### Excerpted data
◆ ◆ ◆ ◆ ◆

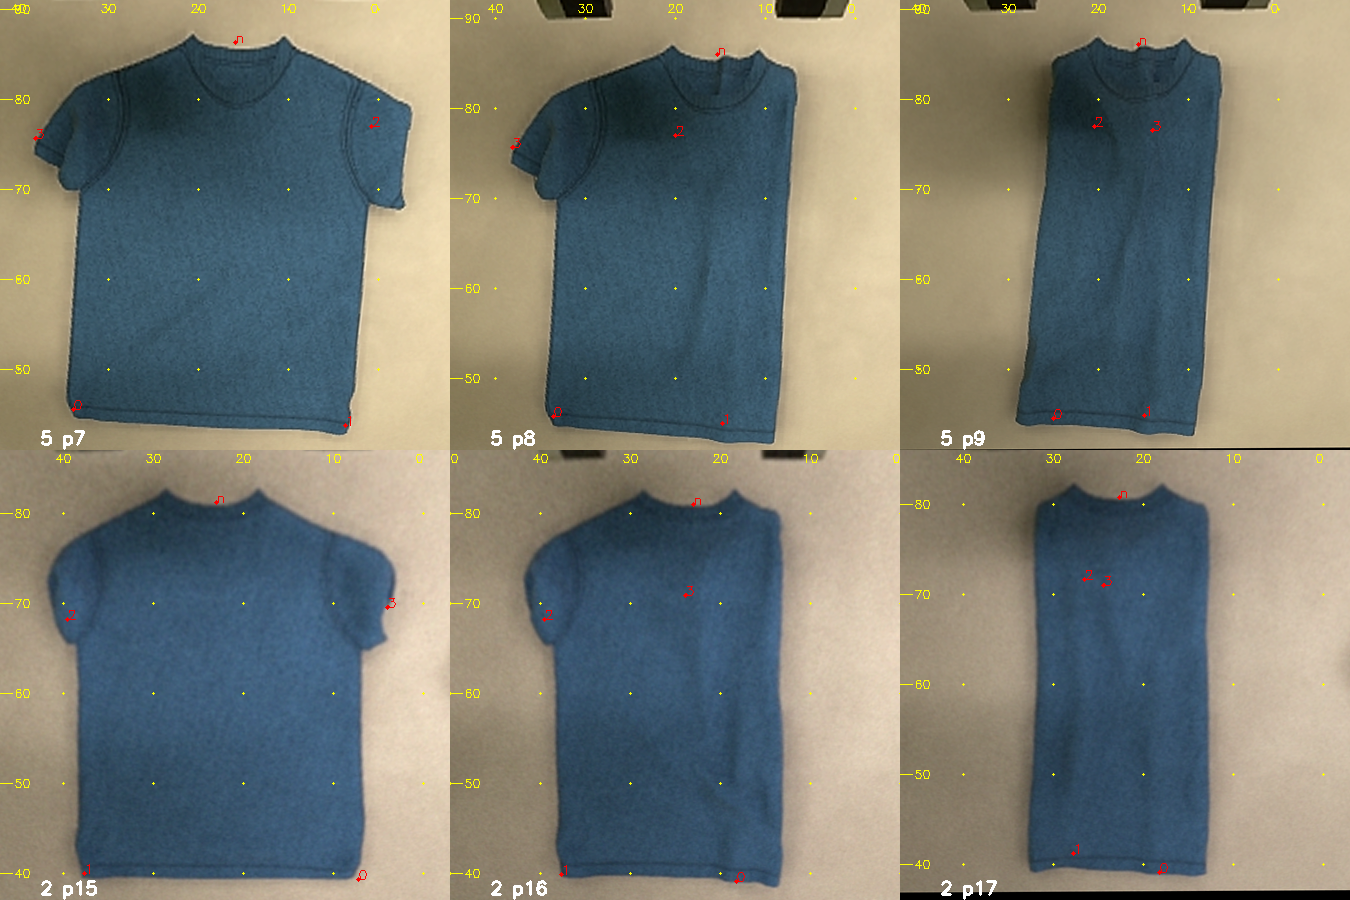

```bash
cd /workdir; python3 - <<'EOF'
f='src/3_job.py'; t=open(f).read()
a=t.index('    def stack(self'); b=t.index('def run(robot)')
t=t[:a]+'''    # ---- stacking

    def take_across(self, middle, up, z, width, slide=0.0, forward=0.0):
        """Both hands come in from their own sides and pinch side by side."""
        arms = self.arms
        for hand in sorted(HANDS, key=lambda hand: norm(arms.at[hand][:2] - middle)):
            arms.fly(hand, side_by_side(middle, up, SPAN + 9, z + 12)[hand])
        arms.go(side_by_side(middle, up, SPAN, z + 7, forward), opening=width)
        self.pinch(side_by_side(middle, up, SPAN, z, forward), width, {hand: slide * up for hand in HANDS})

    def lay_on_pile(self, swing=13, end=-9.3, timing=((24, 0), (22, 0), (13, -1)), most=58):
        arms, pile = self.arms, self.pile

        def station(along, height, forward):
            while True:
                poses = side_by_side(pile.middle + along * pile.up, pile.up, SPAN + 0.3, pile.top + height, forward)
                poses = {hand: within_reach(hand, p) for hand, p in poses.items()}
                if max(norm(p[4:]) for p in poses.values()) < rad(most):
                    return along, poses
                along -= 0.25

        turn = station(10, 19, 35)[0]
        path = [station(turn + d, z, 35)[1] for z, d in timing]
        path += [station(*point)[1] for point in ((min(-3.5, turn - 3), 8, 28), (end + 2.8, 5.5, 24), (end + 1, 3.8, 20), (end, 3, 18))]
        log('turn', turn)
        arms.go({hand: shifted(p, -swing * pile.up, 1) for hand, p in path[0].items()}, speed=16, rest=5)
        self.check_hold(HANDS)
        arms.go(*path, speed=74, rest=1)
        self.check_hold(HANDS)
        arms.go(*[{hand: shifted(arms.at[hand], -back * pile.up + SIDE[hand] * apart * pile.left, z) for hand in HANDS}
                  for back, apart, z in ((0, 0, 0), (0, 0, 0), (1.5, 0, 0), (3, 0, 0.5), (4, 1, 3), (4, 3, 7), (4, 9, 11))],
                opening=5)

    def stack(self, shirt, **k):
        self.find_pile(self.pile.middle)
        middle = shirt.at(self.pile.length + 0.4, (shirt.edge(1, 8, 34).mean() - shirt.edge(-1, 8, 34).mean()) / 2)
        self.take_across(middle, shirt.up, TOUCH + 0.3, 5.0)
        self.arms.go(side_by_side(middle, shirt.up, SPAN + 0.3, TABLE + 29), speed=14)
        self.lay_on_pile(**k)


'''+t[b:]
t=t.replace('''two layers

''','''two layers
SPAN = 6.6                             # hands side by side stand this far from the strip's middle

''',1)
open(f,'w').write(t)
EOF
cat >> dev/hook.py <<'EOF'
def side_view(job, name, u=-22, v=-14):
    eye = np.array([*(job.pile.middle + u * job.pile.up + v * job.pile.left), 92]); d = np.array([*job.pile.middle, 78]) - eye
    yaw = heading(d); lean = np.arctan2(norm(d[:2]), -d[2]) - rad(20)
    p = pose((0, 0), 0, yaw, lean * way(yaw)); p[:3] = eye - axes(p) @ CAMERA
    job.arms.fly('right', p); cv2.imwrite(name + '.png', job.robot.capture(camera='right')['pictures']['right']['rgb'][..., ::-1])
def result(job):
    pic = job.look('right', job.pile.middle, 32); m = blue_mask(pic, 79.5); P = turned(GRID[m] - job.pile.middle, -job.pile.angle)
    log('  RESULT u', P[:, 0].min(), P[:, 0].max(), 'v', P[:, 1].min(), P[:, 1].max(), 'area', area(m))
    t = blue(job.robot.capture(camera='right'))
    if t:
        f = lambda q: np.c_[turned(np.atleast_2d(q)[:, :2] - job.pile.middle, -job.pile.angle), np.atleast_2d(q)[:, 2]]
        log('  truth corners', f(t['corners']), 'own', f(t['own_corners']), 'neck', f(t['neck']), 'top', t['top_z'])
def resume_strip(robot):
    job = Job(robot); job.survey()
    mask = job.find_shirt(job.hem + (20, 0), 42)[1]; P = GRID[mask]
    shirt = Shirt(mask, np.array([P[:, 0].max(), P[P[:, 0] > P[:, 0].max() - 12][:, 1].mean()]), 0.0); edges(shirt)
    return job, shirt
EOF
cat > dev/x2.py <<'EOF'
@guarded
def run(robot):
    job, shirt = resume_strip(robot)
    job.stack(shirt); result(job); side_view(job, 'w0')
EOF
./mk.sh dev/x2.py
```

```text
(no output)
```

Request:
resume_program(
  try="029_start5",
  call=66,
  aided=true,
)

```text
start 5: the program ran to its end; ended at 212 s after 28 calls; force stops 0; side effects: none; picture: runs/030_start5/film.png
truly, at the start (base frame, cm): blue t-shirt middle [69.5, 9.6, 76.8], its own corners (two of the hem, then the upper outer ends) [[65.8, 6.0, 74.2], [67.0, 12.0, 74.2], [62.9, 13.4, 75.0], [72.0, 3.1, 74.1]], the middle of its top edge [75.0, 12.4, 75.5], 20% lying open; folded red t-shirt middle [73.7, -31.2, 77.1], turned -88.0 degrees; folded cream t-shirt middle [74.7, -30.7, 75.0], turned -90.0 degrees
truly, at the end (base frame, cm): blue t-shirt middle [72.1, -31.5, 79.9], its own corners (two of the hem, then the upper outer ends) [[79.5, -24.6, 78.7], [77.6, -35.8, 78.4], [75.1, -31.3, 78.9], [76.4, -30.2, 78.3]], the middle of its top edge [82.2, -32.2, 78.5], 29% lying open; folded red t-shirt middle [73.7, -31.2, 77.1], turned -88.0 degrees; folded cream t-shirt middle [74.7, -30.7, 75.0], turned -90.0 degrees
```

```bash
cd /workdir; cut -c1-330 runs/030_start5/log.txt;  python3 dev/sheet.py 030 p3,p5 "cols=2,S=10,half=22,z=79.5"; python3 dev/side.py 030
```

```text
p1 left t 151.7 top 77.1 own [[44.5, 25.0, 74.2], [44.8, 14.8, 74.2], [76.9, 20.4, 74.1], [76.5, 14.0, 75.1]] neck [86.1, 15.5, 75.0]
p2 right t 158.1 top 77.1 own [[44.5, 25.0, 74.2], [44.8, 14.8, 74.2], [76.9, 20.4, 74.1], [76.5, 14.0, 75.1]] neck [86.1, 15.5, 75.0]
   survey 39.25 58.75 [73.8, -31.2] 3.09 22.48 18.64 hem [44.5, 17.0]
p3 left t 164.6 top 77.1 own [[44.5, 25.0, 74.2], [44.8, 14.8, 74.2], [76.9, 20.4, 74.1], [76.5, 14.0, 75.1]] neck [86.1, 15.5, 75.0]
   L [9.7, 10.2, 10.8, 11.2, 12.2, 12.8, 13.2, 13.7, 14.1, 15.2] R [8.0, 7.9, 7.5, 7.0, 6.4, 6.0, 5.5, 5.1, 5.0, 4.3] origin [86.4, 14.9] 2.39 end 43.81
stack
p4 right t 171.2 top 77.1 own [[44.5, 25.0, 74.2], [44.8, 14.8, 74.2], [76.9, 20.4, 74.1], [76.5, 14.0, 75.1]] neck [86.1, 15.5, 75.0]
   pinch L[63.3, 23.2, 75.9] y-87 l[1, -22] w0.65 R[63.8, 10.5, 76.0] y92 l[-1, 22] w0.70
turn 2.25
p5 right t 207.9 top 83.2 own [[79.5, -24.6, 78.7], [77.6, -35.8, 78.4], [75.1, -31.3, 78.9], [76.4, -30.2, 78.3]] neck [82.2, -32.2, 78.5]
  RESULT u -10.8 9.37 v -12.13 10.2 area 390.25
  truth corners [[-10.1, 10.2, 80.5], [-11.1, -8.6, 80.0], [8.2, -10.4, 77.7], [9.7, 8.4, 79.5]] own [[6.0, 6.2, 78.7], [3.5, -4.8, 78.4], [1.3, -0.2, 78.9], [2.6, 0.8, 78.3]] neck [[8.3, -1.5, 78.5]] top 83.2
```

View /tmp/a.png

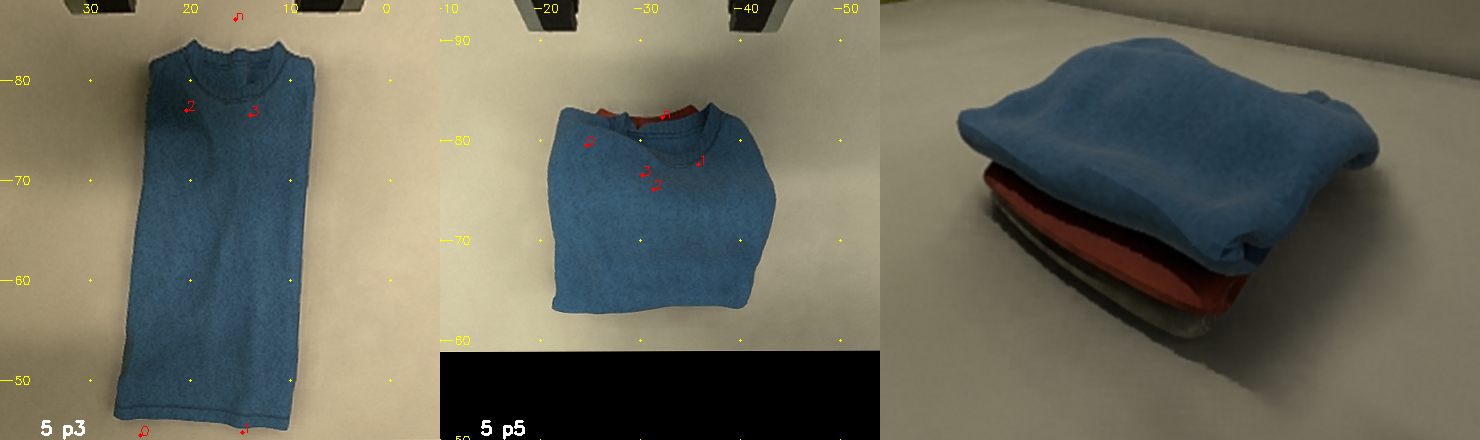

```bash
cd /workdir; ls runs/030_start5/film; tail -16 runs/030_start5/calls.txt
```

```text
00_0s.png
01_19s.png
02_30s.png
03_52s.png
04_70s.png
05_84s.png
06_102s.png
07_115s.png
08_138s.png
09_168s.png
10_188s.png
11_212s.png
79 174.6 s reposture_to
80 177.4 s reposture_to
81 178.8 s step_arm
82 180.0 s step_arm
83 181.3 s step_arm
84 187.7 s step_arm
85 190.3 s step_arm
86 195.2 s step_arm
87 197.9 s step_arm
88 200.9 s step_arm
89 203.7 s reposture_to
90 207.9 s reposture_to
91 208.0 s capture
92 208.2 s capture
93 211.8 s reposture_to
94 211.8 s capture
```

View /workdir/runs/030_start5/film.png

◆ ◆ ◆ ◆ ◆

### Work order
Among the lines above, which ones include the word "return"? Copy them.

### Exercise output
                    return along, poses
    return job, shirt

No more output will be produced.